実際パキスタンは、さまざまな魅力があり、ホスピタリティあふれる国だと思うけれど、インフルエンサーの発信を鵜呑みにしてはいけない。まず、もっとも重要な点だが、インフルエンサーにはパキスタン政府がついていることを忘れてはならない。普通の旅行者ではないのだ。
インフルエンサーのSNSには、一般の観光客が立ち入ることができないエリアの写真も数多く見受けられる。パキスタンのそんなエリアには、まだまだ知られざる絶景がある、訪れる人がいないので、SNSなどにもほとんどアップされていないから、インパクトはすごい。だが、インフルエンサーと同じように旅しようとしたら、取り返しのつかないことになる可能性がある。インフルエンサーには政府がついているので、入域許可も簡単に出るし、なにより政府に守られているが、そうではないのだ。
パキスタンには、ガチで入ってはいけないところもある。政府の支配がおよばない部族勢力の影響下にある地域や、パキスタンからの独立や自治の拡大を目的とする反政府武装勢力がいる地域などは、入ったら生きて帰れる保証はない。
そんなガチヤバなところじゃなくても、旅行者の安全はまったく保証されない。
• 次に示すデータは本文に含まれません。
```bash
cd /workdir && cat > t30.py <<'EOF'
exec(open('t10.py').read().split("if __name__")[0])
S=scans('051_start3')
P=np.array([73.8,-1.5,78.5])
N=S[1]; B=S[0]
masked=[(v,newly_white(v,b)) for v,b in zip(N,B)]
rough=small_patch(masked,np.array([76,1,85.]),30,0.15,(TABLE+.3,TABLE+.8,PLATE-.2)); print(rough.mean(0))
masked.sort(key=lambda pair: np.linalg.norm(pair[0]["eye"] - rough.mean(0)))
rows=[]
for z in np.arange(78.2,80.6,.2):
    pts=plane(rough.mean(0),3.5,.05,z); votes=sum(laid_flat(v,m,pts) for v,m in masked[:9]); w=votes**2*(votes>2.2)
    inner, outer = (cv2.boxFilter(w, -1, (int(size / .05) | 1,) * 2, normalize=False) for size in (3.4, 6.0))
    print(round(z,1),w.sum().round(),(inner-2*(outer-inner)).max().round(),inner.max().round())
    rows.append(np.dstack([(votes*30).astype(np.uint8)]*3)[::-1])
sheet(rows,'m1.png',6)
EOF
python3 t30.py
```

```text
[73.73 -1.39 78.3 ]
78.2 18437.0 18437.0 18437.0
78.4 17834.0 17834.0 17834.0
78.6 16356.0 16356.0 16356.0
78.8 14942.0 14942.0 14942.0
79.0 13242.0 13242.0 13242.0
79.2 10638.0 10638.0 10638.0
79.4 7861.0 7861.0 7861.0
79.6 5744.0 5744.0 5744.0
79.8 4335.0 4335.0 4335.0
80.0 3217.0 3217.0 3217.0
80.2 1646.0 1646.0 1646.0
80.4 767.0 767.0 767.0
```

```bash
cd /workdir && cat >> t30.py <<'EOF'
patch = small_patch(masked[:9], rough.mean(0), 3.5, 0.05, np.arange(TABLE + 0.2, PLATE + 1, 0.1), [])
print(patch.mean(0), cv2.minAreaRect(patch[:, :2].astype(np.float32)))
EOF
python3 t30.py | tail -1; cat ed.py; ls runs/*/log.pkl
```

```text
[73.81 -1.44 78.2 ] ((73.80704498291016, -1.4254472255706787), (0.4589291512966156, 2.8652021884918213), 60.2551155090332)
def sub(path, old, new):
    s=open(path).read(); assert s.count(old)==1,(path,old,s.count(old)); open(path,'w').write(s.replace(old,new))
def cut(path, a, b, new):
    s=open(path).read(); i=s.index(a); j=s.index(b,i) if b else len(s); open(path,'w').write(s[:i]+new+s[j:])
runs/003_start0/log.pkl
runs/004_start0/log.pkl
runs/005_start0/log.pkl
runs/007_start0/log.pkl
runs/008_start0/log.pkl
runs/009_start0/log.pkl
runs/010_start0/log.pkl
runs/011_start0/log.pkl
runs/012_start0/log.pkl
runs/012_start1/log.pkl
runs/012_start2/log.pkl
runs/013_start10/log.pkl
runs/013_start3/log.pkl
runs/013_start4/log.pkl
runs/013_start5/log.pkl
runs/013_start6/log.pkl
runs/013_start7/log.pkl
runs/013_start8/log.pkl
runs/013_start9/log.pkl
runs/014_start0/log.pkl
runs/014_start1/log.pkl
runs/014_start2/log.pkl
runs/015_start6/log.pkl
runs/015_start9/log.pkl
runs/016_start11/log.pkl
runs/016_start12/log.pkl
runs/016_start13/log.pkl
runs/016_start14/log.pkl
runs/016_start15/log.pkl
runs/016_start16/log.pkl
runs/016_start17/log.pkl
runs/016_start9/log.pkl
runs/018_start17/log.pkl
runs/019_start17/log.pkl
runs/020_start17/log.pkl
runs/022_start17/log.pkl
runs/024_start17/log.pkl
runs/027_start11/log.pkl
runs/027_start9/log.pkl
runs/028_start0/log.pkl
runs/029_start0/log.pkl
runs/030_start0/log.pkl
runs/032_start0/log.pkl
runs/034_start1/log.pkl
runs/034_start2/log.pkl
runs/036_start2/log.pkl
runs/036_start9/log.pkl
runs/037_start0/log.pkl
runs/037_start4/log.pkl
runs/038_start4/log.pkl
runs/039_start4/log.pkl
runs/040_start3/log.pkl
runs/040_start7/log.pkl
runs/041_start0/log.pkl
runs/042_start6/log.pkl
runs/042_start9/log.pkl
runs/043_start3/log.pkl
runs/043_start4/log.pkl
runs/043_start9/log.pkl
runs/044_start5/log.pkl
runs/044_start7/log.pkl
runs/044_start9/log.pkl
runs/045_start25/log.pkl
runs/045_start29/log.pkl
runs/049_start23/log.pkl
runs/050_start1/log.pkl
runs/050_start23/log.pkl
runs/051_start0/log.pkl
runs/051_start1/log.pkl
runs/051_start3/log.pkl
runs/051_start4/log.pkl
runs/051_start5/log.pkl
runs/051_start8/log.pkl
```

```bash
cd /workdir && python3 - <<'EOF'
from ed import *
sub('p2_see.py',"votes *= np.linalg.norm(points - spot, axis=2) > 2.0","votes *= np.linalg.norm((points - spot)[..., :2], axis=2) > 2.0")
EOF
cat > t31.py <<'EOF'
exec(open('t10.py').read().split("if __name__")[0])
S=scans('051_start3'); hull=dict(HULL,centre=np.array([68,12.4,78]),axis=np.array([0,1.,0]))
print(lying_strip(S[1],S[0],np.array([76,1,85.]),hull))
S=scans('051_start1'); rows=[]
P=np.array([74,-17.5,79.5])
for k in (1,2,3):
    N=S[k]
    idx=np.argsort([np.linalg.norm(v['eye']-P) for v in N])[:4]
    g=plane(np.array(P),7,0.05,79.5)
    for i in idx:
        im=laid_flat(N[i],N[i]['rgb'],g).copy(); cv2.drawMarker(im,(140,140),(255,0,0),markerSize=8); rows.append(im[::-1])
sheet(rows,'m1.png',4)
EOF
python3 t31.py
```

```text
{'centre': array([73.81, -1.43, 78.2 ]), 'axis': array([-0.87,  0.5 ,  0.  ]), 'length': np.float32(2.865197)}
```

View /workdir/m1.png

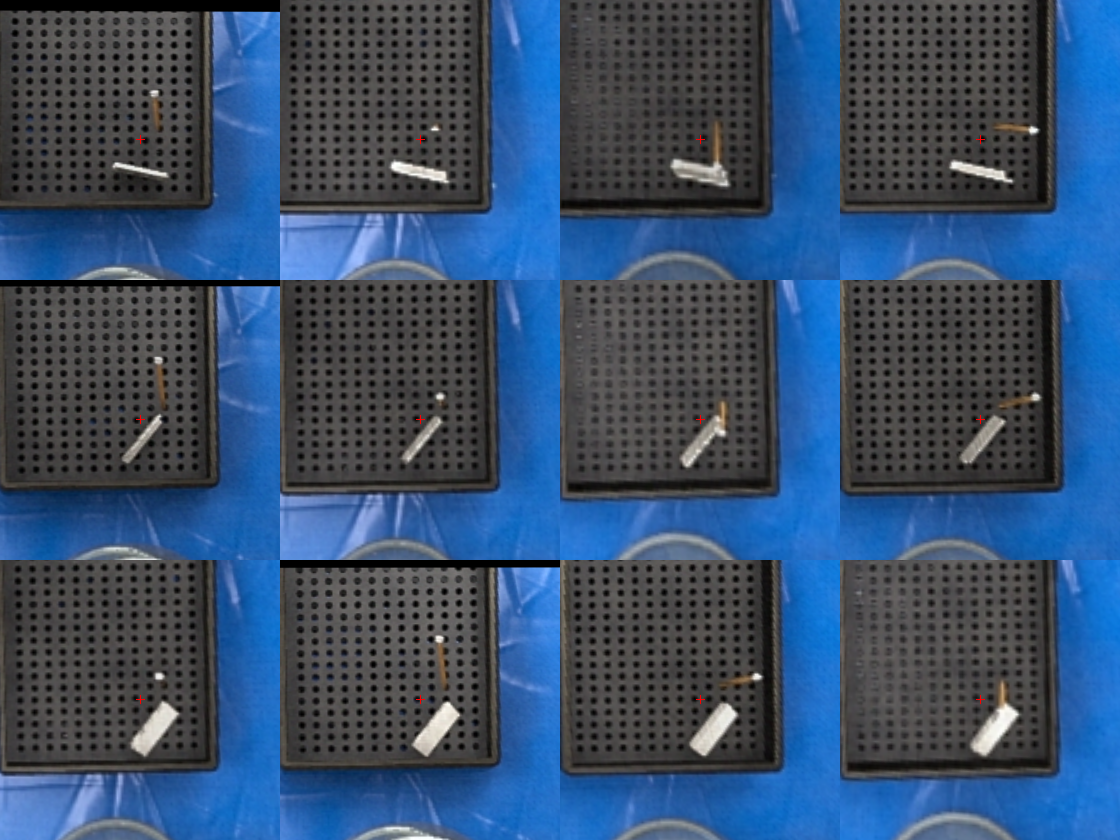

日本人もよく訪れている街でいうと、パキスタン南部にあるパキスタン最大の都市カラチや、アフガニスタンへ通じる交通の要衝であるペシャワールも、いつなにが起こるかわからない。カラチは中国人や中国権益を標的としたテロや、身代金目的の誘拐がたびたび発生しているし、ペシャワールはパキスタン・タリバンによるテロや、治安部隊との銃撃戦なども起こっている。
インフルエンサーだけでなく、外国人観光客がほとんど入ったことのないエリアへのツアーを企画・実施する旅行会社もある。
インフルエンサーや旅行会社の写真だけ見れば、平和そうに見える。ただ、そういったマーケティングのなかには、事実と異なる情報が発信されている可能性があるということは、常に心にとどめておくべきである。